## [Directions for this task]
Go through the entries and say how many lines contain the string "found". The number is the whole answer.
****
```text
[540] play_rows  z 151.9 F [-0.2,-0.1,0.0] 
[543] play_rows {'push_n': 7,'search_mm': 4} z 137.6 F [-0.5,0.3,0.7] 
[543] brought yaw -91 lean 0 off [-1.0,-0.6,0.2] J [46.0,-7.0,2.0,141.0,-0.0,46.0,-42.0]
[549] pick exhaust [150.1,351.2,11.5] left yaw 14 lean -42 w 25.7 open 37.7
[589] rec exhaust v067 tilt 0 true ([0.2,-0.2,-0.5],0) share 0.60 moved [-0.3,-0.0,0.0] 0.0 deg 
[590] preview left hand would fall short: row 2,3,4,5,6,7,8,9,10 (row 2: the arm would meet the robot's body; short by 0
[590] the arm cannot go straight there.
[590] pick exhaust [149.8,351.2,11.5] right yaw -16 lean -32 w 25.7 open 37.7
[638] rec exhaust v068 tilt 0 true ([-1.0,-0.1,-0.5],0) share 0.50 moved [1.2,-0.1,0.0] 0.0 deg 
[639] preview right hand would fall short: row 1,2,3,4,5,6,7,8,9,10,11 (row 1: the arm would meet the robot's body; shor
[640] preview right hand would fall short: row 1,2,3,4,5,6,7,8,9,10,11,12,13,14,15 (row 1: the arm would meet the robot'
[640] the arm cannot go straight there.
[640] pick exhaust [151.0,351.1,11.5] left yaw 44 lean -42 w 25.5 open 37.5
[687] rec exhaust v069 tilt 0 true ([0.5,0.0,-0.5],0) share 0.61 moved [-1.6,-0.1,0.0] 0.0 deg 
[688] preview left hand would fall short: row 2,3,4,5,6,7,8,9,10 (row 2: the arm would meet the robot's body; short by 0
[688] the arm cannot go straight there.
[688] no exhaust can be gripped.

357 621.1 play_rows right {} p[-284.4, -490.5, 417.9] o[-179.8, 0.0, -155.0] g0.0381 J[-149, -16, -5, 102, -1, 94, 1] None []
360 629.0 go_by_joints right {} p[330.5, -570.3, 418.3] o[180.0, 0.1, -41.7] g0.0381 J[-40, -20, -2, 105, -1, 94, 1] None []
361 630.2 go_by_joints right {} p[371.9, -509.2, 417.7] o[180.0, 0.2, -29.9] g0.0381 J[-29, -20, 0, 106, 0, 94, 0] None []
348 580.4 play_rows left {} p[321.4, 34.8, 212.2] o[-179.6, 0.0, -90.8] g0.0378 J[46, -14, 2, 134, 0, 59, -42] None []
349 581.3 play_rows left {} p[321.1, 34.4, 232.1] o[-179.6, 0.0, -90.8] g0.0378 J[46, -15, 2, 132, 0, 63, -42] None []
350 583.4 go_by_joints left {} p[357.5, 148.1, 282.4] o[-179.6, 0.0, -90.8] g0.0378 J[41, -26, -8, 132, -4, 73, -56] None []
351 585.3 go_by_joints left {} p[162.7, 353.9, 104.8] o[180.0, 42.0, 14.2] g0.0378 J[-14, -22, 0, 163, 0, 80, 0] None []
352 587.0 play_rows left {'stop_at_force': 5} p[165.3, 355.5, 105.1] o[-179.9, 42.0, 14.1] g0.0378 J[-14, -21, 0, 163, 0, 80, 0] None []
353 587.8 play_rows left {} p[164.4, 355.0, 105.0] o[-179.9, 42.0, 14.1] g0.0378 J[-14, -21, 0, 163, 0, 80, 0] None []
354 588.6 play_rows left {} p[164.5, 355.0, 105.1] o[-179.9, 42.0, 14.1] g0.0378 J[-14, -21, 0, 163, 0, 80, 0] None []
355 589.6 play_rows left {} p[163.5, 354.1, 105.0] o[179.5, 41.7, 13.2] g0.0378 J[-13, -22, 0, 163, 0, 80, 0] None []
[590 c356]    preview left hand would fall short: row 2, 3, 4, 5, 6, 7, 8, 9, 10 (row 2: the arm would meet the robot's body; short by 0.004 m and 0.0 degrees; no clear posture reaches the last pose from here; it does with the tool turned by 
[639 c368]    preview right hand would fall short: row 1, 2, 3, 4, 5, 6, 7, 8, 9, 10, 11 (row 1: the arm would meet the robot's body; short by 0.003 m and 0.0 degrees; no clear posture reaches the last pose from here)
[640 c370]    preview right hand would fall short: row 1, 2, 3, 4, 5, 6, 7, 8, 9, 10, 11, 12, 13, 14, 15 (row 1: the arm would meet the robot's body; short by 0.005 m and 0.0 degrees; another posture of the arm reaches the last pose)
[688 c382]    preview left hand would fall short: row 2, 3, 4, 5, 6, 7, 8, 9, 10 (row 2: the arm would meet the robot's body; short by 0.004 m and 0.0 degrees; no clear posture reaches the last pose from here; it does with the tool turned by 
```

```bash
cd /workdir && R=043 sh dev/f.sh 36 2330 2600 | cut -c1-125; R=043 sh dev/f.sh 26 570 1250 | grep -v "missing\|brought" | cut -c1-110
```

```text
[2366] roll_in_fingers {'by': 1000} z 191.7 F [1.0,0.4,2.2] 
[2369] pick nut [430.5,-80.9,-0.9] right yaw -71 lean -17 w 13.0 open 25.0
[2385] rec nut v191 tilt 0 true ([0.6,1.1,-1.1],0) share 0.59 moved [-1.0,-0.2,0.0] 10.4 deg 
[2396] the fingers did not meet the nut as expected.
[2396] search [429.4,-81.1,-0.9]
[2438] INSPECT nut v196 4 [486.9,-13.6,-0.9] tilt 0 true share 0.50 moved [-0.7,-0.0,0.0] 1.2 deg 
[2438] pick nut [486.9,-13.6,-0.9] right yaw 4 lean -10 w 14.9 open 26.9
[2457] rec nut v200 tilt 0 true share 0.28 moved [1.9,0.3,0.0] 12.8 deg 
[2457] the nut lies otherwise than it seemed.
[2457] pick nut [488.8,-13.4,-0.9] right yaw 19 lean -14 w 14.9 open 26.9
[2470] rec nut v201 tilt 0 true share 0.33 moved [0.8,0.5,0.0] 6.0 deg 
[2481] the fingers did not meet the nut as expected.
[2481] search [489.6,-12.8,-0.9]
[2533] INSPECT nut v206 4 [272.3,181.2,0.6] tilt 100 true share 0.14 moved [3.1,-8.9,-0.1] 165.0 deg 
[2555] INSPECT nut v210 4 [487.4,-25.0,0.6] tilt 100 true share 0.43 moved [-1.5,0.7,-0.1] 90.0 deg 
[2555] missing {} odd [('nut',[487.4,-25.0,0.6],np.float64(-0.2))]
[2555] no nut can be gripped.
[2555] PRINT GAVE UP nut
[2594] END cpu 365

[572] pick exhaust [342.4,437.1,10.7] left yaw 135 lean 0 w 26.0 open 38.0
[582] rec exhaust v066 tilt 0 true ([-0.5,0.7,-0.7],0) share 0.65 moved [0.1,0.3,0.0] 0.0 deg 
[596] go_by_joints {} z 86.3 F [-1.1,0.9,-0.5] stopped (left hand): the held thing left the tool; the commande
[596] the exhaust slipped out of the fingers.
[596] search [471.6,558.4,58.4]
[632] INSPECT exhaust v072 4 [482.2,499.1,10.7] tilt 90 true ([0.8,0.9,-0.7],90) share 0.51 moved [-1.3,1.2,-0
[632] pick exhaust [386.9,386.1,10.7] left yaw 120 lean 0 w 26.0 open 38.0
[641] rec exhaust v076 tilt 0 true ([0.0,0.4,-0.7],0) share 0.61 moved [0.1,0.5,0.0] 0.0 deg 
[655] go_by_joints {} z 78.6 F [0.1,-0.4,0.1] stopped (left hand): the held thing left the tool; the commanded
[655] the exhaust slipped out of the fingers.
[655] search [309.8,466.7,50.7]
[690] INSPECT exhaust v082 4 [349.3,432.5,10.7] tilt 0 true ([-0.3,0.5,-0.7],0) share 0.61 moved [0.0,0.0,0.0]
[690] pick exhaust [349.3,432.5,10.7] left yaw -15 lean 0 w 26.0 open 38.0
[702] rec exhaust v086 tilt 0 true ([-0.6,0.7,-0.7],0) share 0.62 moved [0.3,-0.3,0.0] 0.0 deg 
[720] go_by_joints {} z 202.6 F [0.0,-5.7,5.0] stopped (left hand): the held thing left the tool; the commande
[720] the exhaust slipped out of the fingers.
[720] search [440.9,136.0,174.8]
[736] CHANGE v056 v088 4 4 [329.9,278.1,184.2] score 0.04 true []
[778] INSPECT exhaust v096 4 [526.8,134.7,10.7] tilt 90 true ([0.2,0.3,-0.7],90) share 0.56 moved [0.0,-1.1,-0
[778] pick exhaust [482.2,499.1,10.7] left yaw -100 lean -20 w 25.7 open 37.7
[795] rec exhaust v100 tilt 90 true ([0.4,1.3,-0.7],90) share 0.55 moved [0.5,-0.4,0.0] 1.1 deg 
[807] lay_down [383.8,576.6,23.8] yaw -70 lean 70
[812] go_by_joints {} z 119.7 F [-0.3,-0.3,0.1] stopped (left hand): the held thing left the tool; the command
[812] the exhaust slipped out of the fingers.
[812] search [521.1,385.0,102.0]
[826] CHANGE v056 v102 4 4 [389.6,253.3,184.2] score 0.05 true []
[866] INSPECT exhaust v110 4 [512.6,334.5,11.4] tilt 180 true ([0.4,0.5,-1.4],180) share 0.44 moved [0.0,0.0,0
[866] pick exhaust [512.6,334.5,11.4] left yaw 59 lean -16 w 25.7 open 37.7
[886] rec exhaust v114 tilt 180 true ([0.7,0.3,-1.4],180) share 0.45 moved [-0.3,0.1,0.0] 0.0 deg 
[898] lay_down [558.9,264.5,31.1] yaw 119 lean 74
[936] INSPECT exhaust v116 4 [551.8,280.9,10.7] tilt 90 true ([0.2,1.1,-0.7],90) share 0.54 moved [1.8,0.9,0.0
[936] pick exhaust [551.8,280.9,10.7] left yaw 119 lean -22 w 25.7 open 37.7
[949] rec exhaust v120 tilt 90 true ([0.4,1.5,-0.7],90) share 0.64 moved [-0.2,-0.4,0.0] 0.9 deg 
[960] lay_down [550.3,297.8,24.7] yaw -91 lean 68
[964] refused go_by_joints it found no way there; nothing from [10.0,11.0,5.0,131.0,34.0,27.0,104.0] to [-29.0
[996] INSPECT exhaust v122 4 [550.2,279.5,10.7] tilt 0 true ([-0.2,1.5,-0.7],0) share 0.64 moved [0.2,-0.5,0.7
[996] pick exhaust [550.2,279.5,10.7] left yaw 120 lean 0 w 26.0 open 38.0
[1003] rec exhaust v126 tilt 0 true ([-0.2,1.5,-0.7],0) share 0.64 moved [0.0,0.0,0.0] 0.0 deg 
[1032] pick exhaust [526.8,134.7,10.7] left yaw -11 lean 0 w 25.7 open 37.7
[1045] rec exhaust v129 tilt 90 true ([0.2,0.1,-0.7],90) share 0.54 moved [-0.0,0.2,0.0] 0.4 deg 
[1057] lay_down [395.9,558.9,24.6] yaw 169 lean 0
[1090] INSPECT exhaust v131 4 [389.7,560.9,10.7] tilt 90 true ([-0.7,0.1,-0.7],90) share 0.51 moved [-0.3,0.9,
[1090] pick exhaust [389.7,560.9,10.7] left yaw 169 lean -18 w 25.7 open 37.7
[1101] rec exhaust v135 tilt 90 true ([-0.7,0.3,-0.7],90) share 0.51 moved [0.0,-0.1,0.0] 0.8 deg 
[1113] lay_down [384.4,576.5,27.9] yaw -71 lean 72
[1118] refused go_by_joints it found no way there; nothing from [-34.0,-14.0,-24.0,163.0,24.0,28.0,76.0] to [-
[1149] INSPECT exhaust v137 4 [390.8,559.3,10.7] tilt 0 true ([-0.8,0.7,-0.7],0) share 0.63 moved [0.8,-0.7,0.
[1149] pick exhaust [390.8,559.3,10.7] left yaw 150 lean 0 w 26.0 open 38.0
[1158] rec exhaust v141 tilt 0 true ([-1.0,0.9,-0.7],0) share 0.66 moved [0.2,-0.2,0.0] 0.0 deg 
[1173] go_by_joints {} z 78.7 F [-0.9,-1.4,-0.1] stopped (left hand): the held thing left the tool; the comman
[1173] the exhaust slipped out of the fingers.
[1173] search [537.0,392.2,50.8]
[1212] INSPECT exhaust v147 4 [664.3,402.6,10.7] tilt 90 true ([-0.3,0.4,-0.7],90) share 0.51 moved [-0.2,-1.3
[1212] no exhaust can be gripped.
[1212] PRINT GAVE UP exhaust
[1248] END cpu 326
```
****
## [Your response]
2